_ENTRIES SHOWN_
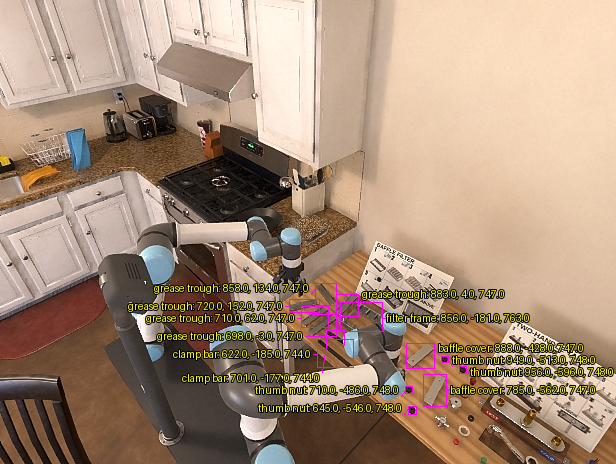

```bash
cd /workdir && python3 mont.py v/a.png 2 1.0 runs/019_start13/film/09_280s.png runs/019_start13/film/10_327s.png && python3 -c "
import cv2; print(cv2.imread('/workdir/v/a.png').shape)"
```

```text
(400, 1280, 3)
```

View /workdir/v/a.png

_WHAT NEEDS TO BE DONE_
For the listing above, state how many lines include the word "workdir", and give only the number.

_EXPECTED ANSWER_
3